The breath of God’s life sets us free from the asphyxia that so often we
fail to notice, or become so used to that it seems normal, even when its
effects are felt. We think it is normal because we have grown so
accustomed to breathing air in which hope has dissipated, the air of glumness
and resignation, the stifling air of panic and hostility.
Lent is the time for saying no. No to the spiritual asphyxia born of
the pollution caused by indifference, by thinking that other people’s lives are
not my concern, and by every attempt to trivialize life, especially the lives
of those whose flesh is burdened by so much superficiality.
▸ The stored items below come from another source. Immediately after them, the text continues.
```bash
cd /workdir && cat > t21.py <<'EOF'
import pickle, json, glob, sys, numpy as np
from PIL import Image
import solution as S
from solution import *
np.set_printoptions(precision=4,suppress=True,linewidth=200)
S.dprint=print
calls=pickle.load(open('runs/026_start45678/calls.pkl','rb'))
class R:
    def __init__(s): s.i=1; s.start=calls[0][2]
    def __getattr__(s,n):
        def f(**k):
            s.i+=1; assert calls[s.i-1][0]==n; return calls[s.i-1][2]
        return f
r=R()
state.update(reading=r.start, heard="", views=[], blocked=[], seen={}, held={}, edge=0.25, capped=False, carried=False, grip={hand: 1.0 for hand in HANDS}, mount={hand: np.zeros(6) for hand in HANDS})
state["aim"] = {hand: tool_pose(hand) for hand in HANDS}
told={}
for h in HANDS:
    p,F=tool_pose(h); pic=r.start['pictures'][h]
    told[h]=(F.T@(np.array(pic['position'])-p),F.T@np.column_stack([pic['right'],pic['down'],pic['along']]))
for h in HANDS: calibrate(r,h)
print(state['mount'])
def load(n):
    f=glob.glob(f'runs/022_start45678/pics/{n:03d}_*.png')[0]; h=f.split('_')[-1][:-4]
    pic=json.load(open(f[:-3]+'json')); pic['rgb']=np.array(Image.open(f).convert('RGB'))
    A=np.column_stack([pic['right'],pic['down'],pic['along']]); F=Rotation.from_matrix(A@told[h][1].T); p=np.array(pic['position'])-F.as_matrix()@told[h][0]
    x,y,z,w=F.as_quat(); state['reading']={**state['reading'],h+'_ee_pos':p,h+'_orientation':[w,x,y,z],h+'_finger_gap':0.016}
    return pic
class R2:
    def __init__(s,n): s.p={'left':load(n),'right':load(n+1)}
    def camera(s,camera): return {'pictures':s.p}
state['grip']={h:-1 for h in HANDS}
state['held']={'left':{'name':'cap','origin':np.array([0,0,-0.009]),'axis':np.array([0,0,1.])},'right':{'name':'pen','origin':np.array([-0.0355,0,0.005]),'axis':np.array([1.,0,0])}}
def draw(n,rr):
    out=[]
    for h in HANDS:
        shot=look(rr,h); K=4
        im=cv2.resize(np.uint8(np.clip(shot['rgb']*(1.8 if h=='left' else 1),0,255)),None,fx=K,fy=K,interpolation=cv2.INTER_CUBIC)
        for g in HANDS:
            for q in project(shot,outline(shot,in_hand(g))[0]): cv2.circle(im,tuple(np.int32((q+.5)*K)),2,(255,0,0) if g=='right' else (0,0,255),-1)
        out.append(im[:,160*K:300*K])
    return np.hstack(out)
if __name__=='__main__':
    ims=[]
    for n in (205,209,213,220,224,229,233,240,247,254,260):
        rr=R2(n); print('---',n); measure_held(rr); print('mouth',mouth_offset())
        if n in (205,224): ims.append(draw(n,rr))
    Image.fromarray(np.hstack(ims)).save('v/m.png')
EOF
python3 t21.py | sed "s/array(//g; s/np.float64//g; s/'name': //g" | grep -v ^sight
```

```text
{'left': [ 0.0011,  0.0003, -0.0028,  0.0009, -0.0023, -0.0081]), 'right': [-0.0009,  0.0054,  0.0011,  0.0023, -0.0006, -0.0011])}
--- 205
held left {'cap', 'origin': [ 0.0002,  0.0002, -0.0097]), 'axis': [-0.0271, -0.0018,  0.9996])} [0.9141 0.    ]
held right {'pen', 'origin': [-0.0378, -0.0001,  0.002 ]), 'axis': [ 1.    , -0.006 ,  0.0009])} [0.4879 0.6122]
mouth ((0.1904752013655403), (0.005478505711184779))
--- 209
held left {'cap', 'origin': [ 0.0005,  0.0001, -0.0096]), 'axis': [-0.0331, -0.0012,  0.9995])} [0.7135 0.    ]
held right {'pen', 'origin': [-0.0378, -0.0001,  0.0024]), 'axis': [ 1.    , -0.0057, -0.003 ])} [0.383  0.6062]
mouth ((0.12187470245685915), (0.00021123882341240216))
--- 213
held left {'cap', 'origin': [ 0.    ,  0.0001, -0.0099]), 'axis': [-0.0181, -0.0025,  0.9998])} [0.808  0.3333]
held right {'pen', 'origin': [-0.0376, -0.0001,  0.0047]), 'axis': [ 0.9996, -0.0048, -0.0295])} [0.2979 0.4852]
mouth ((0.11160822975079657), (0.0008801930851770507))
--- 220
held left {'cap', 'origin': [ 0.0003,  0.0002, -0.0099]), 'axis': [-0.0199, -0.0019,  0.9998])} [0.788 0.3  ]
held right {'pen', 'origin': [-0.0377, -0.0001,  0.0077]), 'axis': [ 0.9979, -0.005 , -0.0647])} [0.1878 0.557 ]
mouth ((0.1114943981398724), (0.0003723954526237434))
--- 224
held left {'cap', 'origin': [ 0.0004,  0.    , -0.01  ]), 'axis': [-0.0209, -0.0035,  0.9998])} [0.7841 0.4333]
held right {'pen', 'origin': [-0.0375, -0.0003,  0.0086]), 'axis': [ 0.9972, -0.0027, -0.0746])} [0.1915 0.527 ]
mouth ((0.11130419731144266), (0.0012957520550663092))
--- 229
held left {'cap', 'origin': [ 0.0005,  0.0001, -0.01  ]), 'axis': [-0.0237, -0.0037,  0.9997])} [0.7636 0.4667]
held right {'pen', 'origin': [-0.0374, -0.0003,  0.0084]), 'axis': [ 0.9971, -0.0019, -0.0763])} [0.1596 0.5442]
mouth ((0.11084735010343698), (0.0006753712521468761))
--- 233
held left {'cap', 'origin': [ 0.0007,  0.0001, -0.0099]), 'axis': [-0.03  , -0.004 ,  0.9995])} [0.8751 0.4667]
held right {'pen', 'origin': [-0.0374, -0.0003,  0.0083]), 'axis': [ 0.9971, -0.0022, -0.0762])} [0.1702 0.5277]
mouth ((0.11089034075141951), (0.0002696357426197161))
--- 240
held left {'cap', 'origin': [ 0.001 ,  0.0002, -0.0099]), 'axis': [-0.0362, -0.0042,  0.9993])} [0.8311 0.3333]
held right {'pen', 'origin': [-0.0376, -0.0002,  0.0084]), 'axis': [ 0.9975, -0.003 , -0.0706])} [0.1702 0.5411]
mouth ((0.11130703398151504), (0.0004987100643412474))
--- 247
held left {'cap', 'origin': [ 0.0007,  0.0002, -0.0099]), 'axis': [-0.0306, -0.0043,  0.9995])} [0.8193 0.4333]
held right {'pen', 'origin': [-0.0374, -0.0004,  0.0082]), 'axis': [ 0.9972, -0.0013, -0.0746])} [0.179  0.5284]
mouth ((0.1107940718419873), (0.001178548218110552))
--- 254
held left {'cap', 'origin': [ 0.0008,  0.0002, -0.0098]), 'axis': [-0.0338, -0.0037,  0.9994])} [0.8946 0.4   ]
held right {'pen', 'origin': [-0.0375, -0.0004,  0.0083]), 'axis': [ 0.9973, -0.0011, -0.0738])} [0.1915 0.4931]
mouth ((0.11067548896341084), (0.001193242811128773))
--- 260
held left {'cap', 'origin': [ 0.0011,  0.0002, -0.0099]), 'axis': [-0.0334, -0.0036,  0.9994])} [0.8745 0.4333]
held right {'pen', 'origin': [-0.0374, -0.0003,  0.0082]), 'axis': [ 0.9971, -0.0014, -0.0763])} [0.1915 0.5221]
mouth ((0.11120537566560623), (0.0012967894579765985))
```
Lent means
saying no to the toxic pollution of empty and meaningless words, of harsh and
hasty criticism, of simplistic analyses that fail to grasp the complexity of
problems, especially the problems of those who suffer the most. Lent is
the time to say no to the asphyxia of a prayer that soothes our conscience, of
an almsgiving that leaves us self-satisfied, of a fasting that makes us feel
good. Lent is the time to say no to the asphyxia born of relationships
that exclude, that try to find God while avoiding the wounds of Christ present
in the wounds of his brothers and sisters: in a word, all those forms of
spirituality that reduce the faith to a ghetto culture, a culture of exclusion.
Lent is a time for remembering. It is the time to reflect and ask
ourselves what we would be if God had closed his doors to us. What would
we be without his mercy that never tires of forgiving us and always gives us
the chance to begin anew? Lent is the time to ask ourselves where we
would be without the help of so many people who in a thousand quiet ways have
stretched out their hands and in very concrete ways given us hope and enabled
us to make a new beginning.
Lent is the time to start breathing again. It is the time to open
our hearts to the breath of the One capable of turning our dust into
humanity. It is not the time to rend our garments before the evil all
around us, but instead to make room in our life for all the good we are able to
do. It is a time to set aside everything that isolates us, encloses us
and paralyzes us. Lent is a time of compassion, when, with the Psalmist,
we can say: “Restore to us the joy of your salvation, sustain in us a willing
spirit”, so that by our lives we may declare your praise (cf. Ps 51:12.15), and
our dust – by the power of your breath of life – may become a “dust of love”.